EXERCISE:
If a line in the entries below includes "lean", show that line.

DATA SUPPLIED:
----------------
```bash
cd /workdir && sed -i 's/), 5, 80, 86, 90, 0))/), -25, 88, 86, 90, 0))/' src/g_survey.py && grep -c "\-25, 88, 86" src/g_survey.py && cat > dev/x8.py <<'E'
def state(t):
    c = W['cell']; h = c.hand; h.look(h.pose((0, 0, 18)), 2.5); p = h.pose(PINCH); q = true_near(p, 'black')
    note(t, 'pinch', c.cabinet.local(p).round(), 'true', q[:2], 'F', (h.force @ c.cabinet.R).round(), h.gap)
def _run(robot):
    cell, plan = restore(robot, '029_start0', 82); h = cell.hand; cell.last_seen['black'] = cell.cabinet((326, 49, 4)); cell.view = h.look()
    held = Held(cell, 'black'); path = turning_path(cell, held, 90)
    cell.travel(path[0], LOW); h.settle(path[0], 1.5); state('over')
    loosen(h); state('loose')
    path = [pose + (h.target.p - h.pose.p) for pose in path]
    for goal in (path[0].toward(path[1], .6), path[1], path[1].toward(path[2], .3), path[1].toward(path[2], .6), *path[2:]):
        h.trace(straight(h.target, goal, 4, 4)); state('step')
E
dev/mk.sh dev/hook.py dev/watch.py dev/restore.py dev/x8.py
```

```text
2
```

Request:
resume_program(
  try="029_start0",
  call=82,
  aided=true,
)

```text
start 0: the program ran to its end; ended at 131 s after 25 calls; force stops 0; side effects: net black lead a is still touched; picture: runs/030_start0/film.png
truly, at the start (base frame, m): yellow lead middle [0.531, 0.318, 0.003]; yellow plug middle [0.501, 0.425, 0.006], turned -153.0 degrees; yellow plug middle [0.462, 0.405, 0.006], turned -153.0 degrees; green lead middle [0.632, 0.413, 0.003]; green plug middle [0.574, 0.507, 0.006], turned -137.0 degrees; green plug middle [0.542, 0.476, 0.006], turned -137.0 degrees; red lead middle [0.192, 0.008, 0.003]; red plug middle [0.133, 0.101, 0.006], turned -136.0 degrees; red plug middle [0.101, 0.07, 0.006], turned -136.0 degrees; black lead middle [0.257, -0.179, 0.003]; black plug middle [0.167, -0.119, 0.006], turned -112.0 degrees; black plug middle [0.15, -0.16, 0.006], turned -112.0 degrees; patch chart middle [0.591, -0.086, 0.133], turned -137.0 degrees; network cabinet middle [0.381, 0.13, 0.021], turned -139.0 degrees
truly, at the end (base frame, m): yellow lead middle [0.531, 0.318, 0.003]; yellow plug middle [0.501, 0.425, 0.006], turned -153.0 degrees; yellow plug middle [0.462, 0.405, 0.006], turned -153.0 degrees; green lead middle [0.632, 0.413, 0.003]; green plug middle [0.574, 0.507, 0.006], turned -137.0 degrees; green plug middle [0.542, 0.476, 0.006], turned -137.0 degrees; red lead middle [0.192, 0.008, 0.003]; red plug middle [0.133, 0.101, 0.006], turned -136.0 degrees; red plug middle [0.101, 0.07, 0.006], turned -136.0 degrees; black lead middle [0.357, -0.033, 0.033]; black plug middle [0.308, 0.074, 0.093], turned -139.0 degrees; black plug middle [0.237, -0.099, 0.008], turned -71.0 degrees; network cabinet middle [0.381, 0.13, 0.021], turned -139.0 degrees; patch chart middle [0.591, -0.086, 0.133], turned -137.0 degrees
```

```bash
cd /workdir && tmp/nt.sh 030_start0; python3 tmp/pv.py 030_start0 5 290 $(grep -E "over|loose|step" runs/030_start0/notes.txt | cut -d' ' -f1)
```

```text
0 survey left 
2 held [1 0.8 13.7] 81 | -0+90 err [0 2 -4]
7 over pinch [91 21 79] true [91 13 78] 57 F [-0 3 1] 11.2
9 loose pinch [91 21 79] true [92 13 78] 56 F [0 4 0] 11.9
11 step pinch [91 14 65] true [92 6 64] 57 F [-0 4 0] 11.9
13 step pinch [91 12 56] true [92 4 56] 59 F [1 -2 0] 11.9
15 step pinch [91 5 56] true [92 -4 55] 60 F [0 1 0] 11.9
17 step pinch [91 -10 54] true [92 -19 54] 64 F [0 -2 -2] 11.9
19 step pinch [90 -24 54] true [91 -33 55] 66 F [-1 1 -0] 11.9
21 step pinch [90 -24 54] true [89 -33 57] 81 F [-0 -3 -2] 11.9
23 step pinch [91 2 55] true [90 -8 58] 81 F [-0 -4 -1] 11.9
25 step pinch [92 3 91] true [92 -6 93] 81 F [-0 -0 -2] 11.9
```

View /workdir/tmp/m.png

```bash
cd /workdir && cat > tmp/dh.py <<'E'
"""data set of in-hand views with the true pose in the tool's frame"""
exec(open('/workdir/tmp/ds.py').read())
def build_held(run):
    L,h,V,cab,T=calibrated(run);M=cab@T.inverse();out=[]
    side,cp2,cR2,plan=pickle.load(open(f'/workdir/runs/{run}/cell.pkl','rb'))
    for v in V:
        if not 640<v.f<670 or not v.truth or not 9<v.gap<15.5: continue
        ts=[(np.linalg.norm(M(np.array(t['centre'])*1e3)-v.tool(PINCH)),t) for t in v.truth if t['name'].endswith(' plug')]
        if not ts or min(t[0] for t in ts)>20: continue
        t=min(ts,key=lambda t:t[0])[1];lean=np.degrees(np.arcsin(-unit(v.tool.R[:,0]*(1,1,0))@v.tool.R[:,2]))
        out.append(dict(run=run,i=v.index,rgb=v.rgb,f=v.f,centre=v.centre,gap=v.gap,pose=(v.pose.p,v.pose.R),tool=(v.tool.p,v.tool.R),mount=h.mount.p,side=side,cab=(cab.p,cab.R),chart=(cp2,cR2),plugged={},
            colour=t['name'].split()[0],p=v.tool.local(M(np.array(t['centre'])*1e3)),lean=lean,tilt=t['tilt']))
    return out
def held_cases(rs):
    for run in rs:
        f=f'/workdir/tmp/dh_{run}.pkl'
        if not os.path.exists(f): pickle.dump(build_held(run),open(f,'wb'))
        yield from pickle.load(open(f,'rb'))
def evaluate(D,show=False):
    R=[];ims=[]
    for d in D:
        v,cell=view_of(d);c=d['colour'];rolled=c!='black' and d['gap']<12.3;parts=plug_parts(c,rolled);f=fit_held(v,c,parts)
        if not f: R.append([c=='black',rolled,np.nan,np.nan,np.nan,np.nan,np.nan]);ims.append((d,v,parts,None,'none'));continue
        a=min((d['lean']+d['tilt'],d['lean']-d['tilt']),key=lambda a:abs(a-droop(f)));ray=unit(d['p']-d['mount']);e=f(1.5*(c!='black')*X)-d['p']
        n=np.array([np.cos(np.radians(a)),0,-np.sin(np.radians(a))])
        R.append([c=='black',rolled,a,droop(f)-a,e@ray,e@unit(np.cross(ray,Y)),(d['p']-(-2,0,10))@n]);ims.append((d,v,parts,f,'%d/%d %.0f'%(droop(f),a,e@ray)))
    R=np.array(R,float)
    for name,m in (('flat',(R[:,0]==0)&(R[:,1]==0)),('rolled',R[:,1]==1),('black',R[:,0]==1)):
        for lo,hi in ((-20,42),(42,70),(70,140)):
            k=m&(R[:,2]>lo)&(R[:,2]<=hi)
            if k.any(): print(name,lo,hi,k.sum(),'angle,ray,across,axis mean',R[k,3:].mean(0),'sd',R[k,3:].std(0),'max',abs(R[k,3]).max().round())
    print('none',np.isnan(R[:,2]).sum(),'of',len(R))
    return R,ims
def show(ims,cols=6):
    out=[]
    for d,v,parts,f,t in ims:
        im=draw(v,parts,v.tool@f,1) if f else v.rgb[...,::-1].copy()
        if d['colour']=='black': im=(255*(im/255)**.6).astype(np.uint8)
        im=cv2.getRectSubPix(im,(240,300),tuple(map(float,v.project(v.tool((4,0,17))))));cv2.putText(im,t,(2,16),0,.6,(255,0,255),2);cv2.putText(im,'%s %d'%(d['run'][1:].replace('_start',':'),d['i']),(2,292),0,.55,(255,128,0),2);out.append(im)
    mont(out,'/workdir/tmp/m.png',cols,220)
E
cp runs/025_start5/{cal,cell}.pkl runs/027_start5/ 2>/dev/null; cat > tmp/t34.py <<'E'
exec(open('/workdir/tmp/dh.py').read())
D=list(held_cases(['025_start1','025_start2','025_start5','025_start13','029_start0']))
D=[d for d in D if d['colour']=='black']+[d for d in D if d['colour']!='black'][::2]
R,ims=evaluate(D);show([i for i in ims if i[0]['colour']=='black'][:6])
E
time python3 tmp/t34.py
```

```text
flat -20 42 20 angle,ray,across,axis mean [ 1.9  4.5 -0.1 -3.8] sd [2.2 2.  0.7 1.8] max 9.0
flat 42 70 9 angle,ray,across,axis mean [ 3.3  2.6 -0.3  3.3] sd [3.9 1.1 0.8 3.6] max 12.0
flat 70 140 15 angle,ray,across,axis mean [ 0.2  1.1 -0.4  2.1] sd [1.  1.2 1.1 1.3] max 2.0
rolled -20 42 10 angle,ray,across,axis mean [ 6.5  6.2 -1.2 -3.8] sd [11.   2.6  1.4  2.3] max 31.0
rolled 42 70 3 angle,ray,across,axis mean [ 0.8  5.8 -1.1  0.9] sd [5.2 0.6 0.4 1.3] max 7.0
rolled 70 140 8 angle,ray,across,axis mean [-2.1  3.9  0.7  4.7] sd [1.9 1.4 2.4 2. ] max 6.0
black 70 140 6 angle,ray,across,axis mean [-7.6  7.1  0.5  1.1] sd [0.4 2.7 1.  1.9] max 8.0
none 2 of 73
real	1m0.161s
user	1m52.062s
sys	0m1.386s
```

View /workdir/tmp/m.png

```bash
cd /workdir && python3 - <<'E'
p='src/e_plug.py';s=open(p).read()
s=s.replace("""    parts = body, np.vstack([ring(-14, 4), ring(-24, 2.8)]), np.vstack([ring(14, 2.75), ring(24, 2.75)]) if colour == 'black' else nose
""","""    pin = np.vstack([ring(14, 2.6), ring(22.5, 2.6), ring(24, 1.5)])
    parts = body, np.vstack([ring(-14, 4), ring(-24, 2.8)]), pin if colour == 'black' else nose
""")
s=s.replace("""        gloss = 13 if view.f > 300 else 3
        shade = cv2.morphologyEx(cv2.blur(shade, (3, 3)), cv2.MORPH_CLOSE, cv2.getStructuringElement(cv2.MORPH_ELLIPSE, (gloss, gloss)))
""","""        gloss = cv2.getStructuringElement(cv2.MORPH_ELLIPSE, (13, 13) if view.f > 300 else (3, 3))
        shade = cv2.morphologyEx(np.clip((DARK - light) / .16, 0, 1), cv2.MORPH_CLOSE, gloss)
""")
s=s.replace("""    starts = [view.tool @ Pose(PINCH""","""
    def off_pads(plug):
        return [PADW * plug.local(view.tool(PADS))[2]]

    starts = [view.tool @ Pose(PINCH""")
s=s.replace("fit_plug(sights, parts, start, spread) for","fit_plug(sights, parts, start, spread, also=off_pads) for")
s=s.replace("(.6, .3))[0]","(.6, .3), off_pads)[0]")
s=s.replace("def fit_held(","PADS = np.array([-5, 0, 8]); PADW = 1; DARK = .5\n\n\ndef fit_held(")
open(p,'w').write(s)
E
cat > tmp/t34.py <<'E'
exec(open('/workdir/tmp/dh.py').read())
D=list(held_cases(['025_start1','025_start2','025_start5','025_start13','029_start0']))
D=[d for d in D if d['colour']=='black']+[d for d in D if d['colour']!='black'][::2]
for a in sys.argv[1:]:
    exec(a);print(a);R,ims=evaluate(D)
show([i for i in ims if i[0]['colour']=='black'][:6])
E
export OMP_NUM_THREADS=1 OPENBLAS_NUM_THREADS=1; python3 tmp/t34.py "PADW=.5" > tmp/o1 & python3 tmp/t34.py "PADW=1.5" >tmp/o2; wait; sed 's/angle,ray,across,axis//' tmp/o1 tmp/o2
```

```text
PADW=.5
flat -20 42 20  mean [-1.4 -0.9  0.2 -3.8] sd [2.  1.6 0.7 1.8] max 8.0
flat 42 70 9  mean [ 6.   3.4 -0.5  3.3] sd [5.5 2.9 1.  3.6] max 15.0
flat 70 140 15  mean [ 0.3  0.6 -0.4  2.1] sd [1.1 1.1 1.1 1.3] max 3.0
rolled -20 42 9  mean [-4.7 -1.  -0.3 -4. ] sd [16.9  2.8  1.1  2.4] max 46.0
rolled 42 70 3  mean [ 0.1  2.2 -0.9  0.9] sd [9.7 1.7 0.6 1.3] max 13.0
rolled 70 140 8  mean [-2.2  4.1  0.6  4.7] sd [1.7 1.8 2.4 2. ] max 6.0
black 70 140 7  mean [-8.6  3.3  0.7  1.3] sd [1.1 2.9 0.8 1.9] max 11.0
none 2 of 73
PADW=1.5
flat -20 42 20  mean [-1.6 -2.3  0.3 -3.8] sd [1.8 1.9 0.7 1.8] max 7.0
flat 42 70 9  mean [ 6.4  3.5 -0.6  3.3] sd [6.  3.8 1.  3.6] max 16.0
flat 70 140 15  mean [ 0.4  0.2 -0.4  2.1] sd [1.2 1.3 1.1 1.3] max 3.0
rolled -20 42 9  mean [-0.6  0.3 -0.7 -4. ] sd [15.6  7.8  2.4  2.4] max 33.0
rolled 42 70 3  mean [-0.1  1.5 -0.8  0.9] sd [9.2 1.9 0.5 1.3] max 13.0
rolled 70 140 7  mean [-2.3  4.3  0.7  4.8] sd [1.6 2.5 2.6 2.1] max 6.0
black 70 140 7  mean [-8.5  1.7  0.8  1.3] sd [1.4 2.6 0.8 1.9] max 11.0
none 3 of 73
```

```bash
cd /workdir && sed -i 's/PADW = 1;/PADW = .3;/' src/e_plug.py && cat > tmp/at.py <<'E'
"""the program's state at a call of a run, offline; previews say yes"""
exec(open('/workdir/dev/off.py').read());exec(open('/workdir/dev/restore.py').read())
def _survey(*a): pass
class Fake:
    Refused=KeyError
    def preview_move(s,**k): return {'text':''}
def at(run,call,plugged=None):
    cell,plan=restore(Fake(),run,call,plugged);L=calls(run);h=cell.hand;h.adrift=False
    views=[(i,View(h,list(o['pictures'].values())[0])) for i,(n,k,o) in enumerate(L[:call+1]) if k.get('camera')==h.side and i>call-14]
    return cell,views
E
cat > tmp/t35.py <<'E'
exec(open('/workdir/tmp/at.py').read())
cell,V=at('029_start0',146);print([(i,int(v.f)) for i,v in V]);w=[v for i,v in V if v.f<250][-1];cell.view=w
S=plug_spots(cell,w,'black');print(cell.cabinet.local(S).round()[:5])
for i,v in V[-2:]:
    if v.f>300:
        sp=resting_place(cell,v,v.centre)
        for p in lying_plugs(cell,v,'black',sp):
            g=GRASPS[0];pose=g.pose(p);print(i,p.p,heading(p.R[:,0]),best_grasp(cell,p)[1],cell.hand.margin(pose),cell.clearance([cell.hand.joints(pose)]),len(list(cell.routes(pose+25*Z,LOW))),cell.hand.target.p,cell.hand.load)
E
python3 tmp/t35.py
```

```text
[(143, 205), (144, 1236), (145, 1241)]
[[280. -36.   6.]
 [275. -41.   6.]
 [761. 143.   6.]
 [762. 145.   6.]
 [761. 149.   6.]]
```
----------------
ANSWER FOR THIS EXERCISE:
        t=min(ts,key=lambda t:t[0])[1];lean=np.degrees(np.arcsin(-unit(v.tool.R[:,0]*(1,1,0))@v.tool.R[:,2]))
            colour=t['name'].split()[0],p=v.tool.local(M(np.array(t['centre'])*1e3)),lean=lean,tilt=t['tilt']))
        a=min((d['lean']+d['tilt'],d['lean']-d['tilt']),key=lambda a:abs(a-droop(f)));ray=unit(d['p']-d['mount']);e=f(1.5*(c!='black')*X)-d['p']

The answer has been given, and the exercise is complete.